POV video from social round with smooth rewards

embed_url("https://www.youtube.com/watch?v=wyk7RbmHiok")

Foraging tasks

Much research on social learning has used the naturalistic context of foraging, where an organism can use social cues to help find food or other important resources (Giraldeau & Caraco, 2018; Hoppitt & Laland, 2013; Zentall et al., 1988). Foraging tasks can be framed as a special kind of multi-armed bandit, where the dynamics of the natural world mean that rewards are typically finite and diminish over time. Just as bandits simply decision-making problems into a discrete number of choices, research on foraging also simplifies the natural world into a discrete number of patches. For instance, in this illustration of a producer-scrounger task (Barnard & Sibly, 1981), experimenters place food pellets in a limited number of wells on a grid and observe how animals engage in either individual learning (“producer” strategy) or social imitation (“scrounger” strategy). We will be discussing the dynamics of different learning strategies in more detail in Tutorial 2.

Producer-Scrounger task from Keynan et al. (2015)

Exercise 1.5. Can you modify the bandit generator to capture the dynamics of a foraging task and produce diminishing returns? For instance, each time an option is chosen, the expected rewards could decays towards 0. This might mimic a real “foraging” situation where there are only limited amounts of food in each patch. You may need to use a different reward distribution than a Gaussian, since rewards are typically non-negative (but not always, since some resources can inflict harm; i.e., eating rotten food).

Innovation and cumulative culture

Beyond only foraging and learning in spatial environments, we also want to describe social learning problems in more open-ended environments. We may want to model how people or animals come up with new innovations, such as new behaviors (Miu et al., 2018) or new tools (Mesoudi & O’Brien, 2008). For example, in the arrow head task by Mesoudi & O’Brien (2008), participants were tasked with learning which combination of height, width, shape, color, and thickness produced the best hunting outcomes.

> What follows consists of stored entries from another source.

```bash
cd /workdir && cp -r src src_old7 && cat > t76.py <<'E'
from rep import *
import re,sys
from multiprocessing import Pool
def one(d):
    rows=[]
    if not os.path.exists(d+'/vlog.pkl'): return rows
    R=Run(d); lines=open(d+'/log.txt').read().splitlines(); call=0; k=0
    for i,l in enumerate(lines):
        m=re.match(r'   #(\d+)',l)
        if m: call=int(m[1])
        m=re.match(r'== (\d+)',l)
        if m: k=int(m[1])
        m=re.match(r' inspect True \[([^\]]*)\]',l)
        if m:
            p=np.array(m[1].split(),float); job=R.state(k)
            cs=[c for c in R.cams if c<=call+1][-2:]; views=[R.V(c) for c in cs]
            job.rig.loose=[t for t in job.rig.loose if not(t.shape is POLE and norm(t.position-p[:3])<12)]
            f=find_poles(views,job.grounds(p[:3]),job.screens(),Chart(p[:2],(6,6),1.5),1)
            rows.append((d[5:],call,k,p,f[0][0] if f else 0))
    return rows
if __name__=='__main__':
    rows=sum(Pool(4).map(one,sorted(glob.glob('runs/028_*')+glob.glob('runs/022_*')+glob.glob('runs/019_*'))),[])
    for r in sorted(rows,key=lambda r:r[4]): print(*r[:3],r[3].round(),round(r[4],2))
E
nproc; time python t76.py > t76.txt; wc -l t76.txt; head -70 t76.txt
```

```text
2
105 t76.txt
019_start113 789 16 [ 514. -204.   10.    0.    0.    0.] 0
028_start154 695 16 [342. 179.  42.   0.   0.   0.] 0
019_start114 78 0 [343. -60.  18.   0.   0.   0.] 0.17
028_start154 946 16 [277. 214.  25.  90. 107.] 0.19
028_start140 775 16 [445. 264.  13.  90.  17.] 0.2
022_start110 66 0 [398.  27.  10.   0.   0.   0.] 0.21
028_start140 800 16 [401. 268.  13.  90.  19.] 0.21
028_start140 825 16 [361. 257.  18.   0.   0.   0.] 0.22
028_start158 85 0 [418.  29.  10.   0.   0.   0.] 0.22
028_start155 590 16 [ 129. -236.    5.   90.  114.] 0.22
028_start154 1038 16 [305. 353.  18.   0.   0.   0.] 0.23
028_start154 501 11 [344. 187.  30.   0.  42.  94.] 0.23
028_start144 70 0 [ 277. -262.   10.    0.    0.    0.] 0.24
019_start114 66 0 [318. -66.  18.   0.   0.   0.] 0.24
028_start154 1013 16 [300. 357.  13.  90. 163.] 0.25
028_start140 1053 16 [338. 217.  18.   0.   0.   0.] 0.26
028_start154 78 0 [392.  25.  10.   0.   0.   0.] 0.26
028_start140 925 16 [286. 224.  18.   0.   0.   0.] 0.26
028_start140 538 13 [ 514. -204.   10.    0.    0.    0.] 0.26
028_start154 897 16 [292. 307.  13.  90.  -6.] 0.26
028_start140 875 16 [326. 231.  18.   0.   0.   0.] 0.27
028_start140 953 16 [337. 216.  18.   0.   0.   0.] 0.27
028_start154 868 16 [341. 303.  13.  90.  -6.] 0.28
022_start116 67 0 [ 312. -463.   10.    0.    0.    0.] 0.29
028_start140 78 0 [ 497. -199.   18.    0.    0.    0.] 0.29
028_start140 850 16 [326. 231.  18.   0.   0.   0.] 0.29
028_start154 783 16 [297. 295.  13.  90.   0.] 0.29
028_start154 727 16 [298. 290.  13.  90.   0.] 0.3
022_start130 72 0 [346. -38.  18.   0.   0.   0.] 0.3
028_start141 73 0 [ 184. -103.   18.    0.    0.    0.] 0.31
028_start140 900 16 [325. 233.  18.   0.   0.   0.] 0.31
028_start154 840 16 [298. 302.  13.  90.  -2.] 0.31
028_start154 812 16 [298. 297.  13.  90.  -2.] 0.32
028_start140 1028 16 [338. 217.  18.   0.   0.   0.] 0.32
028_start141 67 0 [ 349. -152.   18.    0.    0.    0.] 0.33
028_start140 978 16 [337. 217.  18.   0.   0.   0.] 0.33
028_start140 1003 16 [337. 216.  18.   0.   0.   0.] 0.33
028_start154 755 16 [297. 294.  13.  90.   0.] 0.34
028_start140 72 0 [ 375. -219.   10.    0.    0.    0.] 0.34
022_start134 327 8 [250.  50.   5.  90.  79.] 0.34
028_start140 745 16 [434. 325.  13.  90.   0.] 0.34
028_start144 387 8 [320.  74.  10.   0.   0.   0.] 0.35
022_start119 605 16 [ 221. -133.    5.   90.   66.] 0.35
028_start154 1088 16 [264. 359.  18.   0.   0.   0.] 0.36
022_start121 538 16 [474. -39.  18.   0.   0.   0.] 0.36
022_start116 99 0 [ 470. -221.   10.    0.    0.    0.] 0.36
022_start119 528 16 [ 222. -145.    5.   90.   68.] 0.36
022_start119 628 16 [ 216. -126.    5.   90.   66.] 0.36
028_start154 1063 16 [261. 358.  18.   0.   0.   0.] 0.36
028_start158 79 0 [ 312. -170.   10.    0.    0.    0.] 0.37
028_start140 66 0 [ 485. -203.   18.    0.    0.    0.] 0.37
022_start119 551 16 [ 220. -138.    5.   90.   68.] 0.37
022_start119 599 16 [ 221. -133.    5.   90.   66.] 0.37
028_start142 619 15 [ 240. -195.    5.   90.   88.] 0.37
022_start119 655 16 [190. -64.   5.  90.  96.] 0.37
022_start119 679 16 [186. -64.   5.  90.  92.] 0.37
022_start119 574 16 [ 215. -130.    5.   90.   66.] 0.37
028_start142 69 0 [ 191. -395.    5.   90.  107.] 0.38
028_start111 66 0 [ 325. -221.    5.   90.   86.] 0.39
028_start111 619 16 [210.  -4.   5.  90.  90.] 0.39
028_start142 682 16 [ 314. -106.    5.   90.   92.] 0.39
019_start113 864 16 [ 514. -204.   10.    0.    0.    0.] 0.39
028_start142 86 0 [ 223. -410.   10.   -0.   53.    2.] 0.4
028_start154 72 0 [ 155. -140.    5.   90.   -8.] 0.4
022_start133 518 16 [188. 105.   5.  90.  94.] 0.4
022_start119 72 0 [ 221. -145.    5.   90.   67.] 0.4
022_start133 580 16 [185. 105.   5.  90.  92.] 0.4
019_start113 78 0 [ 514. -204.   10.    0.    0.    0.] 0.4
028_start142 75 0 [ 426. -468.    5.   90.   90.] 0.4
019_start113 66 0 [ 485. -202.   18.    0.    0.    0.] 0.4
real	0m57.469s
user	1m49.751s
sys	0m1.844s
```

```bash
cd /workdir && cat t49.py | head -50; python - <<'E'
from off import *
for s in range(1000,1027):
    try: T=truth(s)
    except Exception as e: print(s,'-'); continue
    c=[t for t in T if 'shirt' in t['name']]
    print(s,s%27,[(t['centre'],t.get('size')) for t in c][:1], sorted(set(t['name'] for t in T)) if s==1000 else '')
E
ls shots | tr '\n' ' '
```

from Mesoudi & O’Brien (2008)

One method for describing learning along an arbitrary number of abstract dimensions is a fitness landscape. Originally introduced in the 1930s to study genetic evolution, fitness landscapes can also be used to map any combination of latent features to some fitness value. Learning, can thus be compared to an optimization process as an organism learns to acquire better solutions through a combination of both individual and social learning (Barkoczi et al., 2016; Mason & Watts, 2012).

from De Visser & Krug (2014)

This is still quite similar to how the spatially correlated bandit (Wu et al., 2018) maps each of the options onto a 2D grid. The main difference is that a fitness landscape introduces an arbitrary number of dimensions that may have abstract rather than spatial relationships between options or “locations” on the search space. And while there are many similarities in how people learn and search in spatial vs. non-spatial environments, there are also important differences (Wu et al., 2020). For instance, compared to learning spatially correlated rewards, Wu et al. (2020) found that participants explored in a distinctly different fashion when learning on the exact same reward structure, but the with x- and y-dimensions mapped instead onto the tilt and stripe frequency of a Gabor patch.

from Wu et al. (2020)

Beyond bandits

Of course, bandit tasks cannot capture all interesting learning problems (Brändle et al., 2022). But it is incredibly versatile and using similar code to what have provided above, you can describe a wide-range of interesting social learning problems.